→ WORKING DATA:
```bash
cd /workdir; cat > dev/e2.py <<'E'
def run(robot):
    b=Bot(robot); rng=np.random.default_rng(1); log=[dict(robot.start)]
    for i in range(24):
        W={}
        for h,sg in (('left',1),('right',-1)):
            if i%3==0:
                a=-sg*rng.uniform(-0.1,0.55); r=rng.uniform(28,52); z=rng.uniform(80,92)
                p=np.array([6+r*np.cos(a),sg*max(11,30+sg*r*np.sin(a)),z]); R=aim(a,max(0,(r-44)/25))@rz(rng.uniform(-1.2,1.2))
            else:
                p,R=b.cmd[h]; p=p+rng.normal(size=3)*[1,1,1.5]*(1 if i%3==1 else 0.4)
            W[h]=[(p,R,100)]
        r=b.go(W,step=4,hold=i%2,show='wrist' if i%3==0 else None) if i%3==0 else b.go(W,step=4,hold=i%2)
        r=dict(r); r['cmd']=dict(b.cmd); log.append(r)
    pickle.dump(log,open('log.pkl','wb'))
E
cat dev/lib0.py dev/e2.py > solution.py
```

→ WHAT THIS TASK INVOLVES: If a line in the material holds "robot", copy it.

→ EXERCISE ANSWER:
def run(robot):
    b=Bot(robot); rng=np.random.default_rng(1); log=[dict(robot.start)]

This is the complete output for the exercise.